Gönül Sultanları.com >  1001 Güzel Menkîbe > Bir zaman bizi azcık sevmişti > Büyüklerin işleri hikmetlidir
Büyüklerin işleri hikmetlidir
Seyyid Abdülhakim Efendi ”kuddise sirruh“, Seyyid Fehim Arvasi hazretlerinin ”kuddise sirruh“ talebesiydi.

Bir gün bindi atına, Başkale’den Arvas’a gitti. Maksadı, üstadını ziyaret etmekti.

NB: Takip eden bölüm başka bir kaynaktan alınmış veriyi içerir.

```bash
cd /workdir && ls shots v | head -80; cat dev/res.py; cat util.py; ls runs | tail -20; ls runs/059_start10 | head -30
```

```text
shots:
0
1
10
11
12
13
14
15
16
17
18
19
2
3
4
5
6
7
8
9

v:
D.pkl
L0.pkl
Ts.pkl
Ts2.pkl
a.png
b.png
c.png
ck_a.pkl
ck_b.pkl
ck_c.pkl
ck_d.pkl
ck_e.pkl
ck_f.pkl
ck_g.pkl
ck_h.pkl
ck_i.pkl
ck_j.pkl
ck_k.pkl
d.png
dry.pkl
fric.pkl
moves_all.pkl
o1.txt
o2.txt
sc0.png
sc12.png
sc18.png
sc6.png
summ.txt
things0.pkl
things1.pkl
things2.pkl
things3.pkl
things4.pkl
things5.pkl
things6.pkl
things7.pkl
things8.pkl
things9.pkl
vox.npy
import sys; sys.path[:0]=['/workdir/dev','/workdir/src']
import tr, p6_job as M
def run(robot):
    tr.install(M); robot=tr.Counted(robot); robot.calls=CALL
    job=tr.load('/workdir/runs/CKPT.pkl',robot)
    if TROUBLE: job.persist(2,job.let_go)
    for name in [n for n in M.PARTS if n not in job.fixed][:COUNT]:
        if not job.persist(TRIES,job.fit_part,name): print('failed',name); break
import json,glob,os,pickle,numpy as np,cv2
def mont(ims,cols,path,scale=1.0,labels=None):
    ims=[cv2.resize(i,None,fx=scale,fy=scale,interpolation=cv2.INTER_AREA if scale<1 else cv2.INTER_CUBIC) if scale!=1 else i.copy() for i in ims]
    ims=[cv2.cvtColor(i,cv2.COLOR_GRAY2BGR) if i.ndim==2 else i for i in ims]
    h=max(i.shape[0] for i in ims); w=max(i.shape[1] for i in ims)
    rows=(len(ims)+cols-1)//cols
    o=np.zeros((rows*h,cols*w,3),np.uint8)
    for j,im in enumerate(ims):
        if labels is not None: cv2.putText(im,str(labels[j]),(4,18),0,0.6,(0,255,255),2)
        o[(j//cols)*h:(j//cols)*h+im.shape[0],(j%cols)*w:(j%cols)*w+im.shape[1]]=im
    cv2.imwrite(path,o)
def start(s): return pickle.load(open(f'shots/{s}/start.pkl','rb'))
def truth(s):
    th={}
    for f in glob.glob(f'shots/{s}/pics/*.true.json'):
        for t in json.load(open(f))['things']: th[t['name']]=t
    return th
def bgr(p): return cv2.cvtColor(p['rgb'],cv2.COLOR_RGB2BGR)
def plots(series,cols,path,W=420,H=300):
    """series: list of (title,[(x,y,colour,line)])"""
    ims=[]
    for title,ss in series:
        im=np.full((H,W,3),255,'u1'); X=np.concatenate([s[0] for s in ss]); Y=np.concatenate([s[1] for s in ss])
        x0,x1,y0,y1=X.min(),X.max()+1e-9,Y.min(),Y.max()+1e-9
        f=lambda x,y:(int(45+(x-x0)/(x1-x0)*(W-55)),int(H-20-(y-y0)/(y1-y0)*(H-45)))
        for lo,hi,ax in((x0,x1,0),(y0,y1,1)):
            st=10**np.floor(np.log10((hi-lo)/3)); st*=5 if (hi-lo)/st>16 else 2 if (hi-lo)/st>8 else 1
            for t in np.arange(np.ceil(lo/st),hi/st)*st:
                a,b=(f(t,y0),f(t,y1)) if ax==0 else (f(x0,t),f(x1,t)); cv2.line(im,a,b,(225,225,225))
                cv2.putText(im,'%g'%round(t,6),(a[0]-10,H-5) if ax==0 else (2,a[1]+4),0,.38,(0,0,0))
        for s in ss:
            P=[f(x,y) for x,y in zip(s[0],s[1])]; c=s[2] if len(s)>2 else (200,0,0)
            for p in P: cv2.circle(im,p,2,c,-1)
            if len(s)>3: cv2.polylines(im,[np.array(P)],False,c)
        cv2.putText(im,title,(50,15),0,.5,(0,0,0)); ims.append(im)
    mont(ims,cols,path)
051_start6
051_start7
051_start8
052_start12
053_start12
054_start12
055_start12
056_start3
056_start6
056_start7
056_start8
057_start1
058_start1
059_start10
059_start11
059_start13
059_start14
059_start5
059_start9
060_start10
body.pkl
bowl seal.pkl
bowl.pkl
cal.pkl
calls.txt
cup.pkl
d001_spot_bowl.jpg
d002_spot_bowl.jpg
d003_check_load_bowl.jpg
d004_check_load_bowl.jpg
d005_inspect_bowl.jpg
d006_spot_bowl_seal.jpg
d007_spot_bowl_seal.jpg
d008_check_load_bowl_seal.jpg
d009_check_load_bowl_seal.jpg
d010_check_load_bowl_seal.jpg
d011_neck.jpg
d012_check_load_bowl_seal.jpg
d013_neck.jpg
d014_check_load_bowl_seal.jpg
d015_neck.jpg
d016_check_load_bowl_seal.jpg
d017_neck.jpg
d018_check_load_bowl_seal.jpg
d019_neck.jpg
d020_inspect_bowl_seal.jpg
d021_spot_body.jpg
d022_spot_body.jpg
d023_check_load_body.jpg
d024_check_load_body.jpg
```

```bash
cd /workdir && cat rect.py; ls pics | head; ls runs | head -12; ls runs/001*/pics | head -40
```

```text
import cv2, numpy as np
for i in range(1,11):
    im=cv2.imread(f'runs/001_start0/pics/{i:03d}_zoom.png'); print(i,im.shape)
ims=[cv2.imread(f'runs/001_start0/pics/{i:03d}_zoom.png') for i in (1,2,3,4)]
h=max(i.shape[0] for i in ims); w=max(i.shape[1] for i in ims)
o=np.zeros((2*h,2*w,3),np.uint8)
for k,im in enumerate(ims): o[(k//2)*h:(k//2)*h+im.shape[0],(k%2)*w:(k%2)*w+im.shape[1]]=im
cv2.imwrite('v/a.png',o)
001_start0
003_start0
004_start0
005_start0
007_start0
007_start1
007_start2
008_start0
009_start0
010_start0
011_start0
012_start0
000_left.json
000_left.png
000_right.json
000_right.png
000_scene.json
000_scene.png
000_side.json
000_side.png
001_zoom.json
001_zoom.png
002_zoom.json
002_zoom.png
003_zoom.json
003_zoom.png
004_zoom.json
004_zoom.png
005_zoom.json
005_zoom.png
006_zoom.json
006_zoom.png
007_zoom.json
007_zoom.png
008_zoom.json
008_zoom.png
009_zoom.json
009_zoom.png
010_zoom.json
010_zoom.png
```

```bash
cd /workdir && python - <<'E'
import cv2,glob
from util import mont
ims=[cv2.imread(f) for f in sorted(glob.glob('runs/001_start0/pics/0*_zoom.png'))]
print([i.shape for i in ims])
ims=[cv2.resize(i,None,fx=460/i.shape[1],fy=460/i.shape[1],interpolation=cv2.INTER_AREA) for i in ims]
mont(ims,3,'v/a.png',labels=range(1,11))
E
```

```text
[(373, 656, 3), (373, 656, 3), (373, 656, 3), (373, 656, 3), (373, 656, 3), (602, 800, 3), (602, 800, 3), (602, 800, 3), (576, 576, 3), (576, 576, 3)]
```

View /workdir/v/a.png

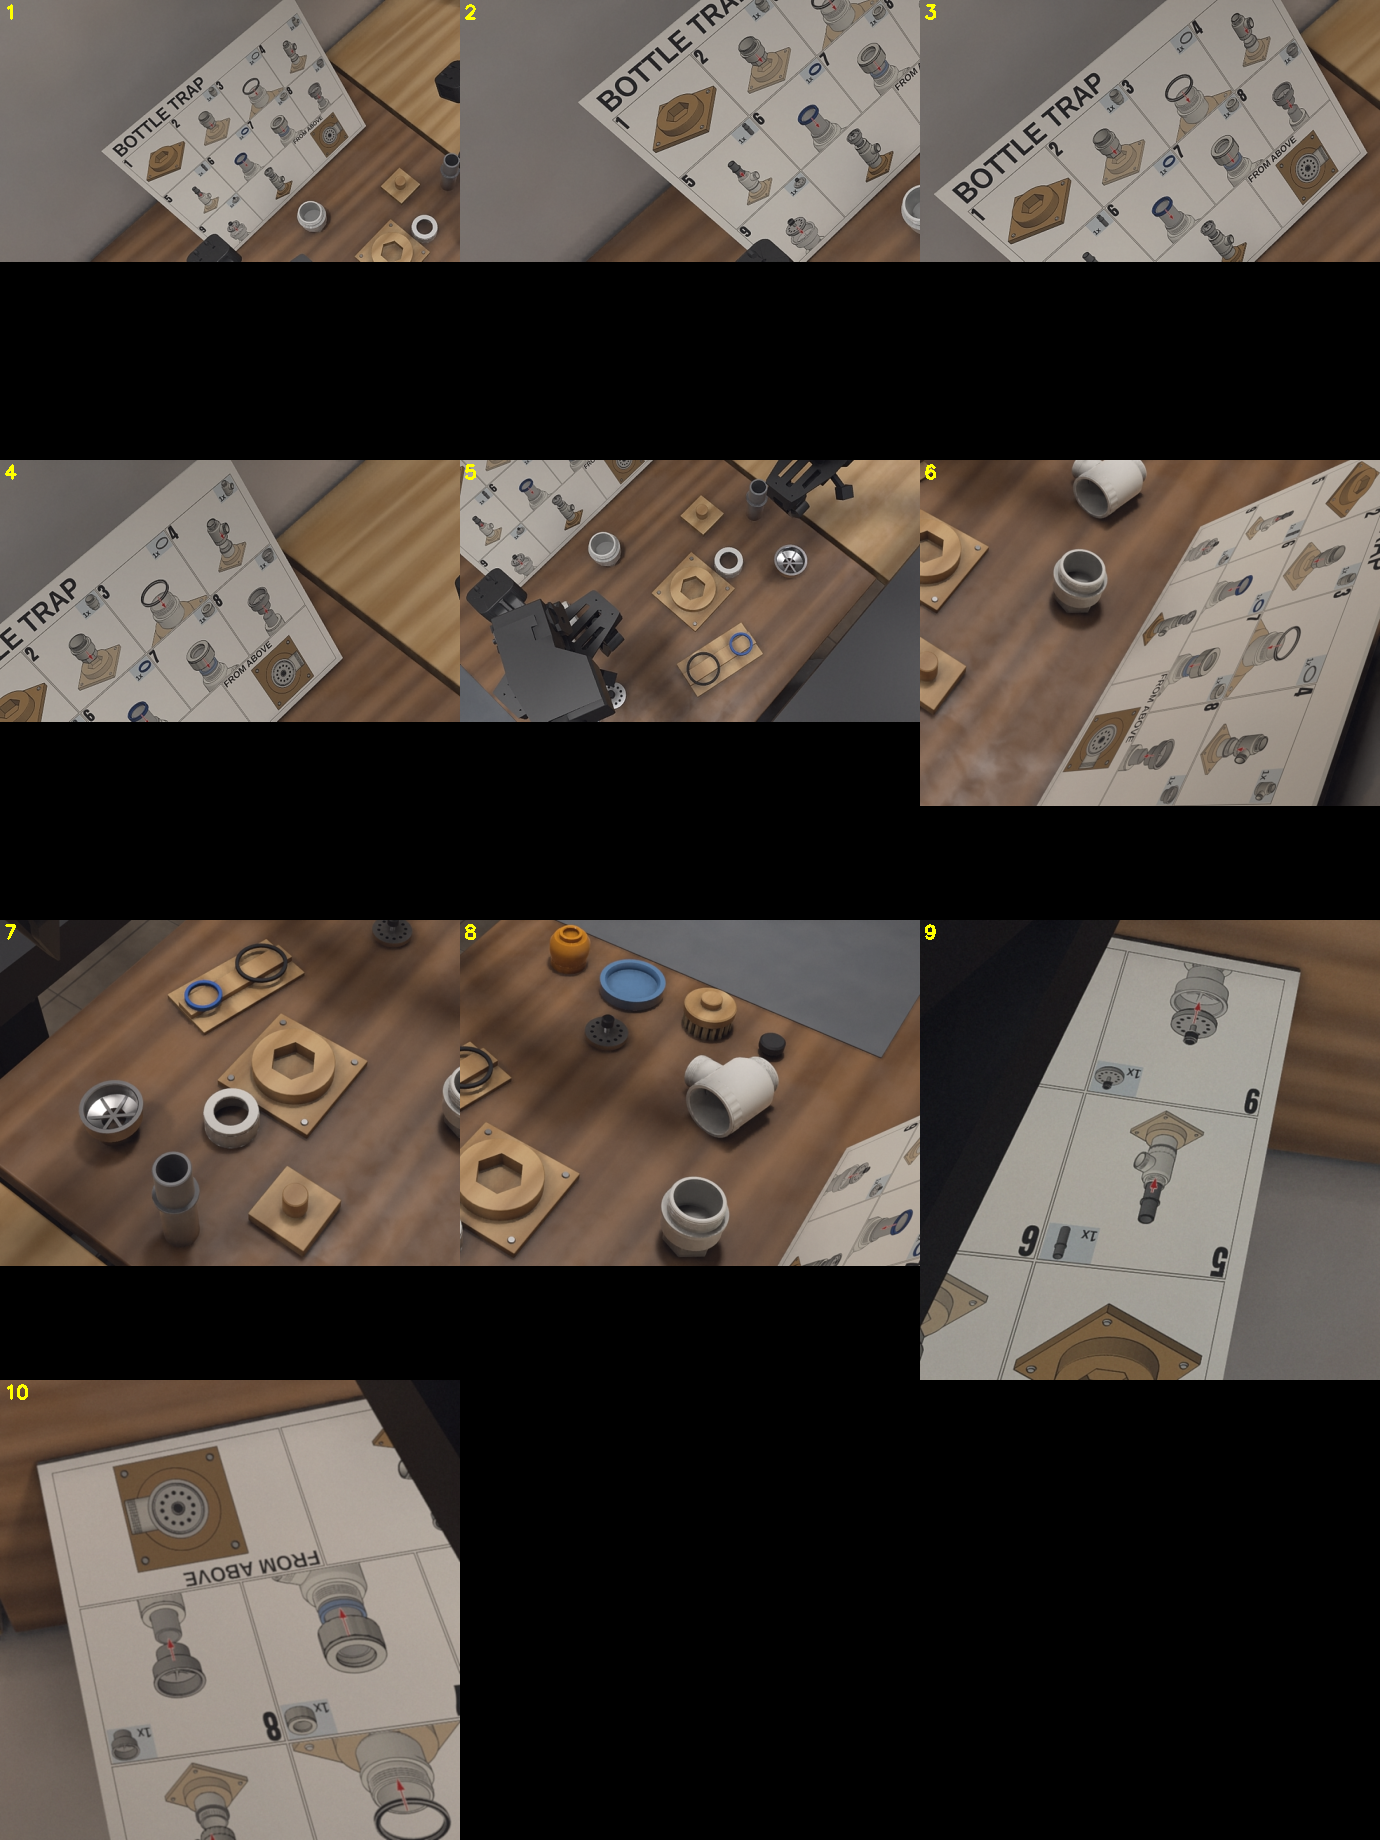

Lakin Seyyid Fehim hazretleri, onu görür görmez;
- Hiç durma, buyurdu. Acele Hoşab’a git!

“Niçin?” diye sormadı.
- Peki efendim, dedi.

At değiştirip, koşturdu Hoşab’a. Yolda; “Büyüklerin her işi hikmetlidir. Hoşab’a gitmemin de bir hikmeti olsa gerek. Gidince anlarım” diye düşündü.

Varınca gördü ki, köyde bir hareket var.
Sorup soruşturdu.

Öğrendi ki, ağanın damı çökmüş. Hayvanları ölüp yirmi koyun "Leş" olmuş. Ağa düşünmüş ki; “Bu hadiseyi halktan gizliyeyim. Ölen hayvanlarla halka bir ziyafet vereyim. Mırdar olduklarını nerden bilecekler? Hem leşler değerlenir, hem itibarım artar”.

Yüzdürmüş leşleri.
Yaktırmış ocakları.

Henüz halk toplanmamıştı ki ağanın davetine, Abdülhakim Efendi geldi vaka yerine.
Vaziyete vakıf olup toplattı etleri.

Hoşab deresine döktürdü yemekleri.
Sonra gitti zaptiyeye.

Durumu ihbar edip, attırdı ağayı hapishaneye.


Üstadı ayağa kalktı

Müks’lü Ali Efendi de şöyle anlatıyor:

Seyyid Fehim Efendi, gençliğinde çıktı bir gün Arvas’tan.
Nehri’ye, üstadını görmeye gitti.

Girip oturdu huzurlarında.
Lakin o içeri girer girmez üstadı Seyyid Taha hazretleri hemen kalktı ayağa.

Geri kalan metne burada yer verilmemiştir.